An array substrate with an integrated color film, comprising: a base substrate for forming an array substrate, a black matrix formed on the base substrate, and a color filter film, wherein the black matrix is located between adjacent color filter films,

 The array substrate of the integrated color film further includes a light reflecting layer, and the light reflecting layer is also formed between the adjacent color filter films and located above the black matrix.

 2. The integrated color film array substrate according to claim 1, wherein an upper surface of the light reflecting layer is non-planar.

 3. The integrated color film array substrate according to claim 2, wherein the upper surface of the light reflecting layer is a sawtooth surface or a rough surface including a plurality of concave, convex or concave-convex shapes.

 4. The integrated color film array substrate according to claim 1, wherein the reflective layer has a thickness of 500 A to 6000 A.

 5. The integrated color film array substrate according to claim 1, wherein the light reflecting layer is made of a metal material having a high light reflectance.

 6. The integrated color film array substrate according to claim 1, wherein a sum of thicknesses of said black matrix and said light reflecting layer is about a thickness of said color filter film

 A display device comprising the array substrate of the integrated color film according to claim 1.

8. A method of fabricating an array substrate with integrated color film, wherein the method comprises:

 Forming a color filter film and a black matrix on the base substrate for forming the array substrate, wherein the black matrix is located between adjacent color filter films;

 A light reflecting layer is formed, wherein the light reflecting layer is also formed between adjacent color filter films and above the black matrix.

 The method of manufacturing an array substrate of an integrated color film according to claim 8, wherein the black matrix is formed before or after the color filter film is formed.

 10. The method of fabricating an array substrate with integrated color film according to claim 9, wherein the forming the black matrix comprises:

An organic black resin having a thickness of 10000 A to 30000 A is coated on the base substrate; a black matrix is formed by a photolithography process.

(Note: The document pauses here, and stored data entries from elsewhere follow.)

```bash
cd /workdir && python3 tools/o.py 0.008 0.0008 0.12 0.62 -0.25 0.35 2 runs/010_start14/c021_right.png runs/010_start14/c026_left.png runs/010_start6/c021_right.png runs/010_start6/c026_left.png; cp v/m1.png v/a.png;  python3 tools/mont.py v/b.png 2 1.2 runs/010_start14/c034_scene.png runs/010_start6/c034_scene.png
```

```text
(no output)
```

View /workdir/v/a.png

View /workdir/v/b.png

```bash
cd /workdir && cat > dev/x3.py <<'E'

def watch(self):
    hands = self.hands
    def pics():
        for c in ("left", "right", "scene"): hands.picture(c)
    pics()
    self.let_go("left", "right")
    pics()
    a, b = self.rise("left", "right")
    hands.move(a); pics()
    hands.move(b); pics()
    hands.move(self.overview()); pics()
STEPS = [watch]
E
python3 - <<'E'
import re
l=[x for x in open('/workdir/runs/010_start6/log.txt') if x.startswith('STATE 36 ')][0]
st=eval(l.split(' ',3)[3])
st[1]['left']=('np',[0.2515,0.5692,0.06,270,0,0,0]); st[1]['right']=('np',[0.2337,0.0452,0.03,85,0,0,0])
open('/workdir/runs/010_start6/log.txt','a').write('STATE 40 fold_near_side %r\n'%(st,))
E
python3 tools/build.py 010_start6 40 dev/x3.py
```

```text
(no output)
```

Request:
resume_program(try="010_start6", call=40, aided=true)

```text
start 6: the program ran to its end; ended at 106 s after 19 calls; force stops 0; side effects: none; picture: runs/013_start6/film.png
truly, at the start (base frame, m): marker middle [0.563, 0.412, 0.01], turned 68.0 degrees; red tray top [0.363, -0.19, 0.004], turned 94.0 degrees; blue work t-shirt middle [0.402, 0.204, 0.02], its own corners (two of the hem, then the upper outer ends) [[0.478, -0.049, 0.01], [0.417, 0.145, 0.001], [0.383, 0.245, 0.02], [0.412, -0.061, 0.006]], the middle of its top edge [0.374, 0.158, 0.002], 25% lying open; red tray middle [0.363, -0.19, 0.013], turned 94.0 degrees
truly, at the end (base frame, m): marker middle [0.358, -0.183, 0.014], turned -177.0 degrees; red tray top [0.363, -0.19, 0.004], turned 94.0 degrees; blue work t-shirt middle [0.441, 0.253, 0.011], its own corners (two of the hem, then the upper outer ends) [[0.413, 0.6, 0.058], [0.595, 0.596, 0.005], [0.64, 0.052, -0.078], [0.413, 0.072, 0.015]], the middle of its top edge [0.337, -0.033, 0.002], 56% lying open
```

11. The method of fabricating an array substrate with integrated color film according to claim 8, wherein the forming the reflective layer comprises:

 Forming a metal material layer on the base substrate on which the color filter film and the black matrix are formed; forming a light-reflecting layer by a photolithography process.

 12. The method of fabricating an array substrate with integrated color film according to claim 11, wherein the forming a light reflecting layer by a photolithography process comprises:

 A reflective layer having a non-planar upper surface is formed by a photolithography process.

 The method of manufacturing an array substrate with integrated color film according to claim 12, wherein the non-planar surface is a sawtooth surface or a rough surface including a plurality of concave, convex or concave-convex shapes.